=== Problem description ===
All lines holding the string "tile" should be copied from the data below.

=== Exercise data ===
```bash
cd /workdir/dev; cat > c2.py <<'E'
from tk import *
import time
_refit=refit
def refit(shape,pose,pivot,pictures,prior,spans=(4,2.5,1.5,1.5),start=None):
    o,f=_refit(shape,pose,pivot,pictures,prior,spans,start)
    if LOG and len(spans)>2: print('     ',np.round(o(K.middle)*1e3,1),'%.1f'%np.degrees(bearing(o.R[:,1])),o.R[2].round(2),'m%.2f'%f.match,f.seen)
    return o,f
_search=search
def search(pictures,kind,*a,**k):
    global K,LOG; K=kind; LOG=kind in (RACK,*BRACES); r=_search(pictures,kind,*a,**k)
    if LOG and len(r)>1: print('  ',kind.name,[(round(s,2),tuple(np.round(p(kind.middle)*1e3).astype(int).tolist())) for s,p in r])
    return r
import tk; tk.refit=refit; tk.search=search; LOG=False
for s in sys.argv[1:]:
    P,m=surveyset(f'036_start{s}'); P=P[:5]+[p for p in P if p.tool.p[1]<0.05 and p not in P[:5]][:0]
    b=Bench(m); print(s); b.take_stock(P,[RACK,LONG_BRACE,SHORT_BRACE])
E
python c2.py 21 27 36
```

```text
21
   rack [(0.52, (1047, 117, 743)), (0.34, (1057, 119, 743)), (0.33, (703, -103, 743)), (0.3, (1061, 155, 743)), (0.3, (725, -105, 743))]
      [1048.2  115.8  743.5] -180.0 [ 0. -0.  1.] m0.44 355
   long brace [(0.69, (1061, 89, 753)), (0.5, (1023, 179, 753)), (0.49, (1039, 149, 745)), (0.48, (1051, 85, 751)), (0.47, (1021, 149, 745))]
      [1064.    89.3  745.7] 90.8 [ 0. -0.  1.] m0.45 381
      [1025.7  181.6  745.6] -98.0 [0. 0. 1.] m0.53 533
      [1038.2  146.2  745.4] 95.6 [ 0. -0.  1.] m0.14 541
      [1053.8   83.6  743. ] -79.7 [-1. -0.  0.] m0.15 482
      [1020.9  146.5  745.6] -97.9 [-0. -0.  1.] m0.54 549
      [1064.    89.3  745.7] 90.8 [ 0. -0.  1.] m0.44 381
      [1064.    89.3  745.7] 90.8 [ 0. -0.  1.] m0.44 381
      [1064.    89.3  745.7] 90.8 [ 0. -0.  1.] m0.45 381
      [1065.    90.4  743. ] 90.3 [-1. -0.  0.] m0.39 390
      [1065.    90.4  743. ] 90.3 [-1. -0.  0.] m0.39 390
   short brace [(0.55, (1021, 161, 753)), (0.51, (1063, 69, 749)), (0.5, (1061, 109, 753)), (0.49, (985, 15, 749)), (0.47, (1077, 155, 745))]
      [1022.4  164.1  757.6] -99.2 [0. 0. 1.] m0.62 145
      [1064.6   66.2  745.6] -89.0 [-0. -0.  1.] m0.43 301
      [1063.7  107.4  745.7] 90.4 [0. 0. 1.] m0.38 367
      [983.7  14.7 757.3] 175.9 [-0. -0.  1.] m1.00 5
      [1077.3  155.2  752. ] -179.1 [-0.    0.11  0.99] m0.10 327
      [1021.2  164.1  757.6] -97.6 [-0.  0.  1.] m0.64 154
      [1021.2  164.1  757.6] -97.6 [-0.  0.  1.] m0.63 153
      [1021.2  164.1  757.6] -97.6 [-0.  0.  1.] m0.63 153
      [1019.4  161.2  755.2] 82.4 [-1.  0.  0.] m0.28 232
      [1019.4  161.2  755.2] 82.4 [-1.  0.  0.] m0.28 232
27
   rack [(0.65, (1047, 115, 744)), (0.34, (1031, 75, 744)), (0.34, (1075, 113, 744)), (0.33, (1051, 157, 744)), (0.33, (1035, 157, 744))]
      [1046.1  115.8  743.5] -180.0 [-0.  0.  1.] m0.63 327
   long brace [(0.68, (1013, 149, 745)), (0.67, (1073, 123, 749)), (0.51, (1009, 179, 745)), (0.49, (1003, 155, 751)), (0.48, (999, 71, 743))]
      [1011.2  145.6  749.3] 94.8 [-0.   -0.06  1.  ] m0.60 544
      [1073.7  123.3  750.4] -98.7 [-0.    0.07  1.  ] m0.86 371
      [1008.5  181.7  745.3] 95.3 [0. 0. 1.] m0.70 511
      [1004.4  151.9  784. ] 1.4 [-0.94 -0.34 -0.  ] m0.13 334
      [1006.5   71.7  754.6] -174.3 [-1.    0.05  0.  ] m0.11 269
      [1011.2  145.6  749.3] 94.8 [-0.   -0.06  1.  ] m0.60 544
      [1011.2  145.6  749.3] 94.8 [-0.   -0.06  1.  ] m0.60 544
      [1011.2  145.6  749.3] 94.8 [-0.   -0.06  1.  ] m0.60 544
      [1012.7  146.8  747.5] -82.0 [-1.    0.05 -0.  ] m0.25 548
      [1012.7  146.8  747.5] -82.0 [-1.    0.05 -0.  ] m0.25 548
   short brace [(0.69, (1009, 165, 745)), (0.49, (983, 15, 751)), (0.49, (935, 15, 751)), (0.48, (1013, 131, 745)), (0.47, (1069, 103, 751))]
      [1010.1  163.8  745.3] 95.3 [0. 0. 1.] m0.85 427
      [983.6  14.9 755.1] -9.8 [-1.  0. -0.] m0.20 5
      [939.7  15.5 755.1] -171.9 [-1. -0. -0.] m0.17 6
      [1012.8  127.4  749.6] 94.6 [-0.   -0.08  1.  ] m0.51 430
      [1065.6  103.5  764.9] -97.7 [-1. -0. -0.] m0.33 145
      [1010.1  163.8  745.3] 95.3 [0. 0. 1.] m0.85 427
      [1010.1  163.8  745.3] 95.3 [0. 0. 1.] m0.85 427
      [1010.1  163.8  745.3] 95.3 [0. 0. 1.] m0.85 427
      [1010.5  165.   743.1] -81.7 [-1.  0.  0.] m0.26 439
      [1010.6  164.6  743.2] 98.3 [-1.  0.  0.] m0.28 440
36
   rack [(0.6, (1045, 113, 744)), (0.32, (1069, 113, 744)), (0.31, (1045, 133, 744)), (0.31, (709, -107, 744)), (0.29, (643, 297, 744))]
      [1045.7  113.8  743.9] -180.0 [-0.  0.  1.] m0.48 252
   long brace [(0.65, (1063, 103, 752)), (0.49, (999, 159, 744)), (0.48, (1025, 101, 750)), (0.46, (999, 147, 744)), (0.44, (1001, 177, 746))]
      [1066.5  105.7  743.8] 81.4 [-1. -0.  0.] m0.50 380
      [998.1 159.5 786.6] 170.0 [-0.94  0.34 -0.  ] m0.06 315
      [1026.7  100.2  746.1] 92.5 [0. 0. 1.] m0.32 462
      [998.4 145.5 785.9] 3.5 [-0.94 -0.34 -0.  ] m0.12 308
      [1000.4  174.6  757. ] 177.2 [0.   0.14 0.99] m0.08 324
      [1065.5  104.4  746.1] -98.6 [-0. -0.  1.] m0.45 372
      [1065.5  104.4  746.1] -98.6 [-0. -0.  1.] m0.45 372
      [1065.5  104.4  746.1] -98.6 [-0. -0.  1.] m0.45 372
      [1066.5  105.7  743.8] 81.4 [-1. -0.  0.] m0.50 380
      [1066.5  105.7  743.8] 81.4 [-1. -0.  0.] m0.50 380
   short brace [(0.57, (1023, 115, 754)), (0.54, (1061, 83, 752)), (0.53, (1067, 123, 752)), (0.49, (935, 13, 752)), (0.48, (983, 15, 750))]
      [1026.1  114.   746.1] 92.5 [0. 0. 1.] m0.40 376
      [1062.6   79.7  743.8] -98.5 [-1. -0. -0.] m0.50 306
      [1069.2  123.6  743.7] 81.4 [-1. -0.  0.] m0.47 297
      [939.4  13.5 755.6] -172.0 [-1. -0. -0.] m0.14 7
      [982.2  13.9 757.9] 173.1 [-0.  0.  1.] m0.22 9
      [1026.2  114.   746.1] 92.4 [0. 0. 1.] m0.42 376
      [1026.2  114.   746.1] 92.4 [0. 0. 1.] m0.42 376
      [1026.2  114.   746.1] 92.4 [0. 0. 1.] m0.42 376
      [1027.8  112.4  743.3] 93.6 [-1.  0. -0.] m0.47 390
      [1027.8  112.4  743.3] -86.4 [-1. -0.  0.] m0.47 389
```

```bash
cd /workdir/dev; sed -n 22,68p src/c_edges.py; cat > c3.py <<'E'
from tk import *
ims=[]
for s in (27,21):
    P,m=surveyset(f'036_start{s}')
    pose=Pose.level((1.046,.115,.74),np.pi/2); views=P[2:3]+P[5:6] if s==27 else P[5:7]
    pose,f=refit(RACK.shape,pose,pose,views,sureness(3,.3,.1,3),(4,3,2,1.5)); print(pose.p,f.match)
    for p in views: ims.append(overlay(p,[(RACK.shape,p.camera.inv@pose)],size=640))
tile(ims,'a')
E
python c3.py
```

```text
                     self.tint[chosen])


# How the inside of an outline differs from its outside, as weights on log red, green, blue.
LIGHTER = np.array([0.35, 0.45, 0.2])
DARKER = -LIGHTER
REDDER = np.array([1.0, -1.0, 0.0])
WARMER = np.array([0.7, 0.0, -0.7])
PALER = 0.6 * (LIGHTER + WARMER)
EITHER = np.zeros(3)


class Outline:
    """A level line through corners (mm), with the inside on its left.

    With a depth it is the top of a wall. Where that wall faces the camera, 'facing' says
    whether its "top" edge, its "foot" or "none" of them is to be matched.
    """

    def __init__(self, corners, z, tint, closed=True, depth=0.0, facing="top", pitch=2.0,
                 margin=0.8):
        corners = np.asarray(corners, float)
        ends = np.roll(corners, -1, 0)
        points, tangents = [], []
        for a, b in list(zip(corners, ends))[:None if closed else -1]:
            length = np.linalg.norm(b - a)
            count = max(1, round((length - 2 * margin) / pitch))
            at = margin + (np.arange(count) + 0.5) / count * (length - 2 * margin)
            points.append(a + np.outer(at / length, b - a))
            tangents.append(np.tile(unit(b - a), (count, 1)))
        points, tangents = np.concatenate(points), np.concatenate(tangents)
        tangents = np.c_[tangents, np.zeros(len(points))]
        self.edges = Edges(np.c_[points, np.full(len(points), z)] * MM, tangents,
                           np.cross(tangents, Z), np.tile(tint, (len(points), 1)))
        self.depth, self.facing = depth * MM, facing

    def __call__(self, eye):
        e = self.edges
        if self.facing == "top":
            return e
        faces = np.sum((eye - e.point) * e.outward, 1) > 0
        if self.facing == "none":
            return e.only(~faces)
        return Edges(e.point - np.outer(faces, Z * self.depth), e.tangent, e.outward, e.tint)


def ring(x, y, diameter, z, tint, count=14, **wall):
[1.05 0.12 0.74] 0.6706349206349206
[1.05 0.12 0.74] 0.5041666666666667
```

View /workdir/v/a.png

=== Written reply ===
tile(ims,'a')
            tangents.append(np.tile(unit(b - a), (count, 1)))
                           np.cross(tangents, Z), np.tile(tint, (len(points), 1)))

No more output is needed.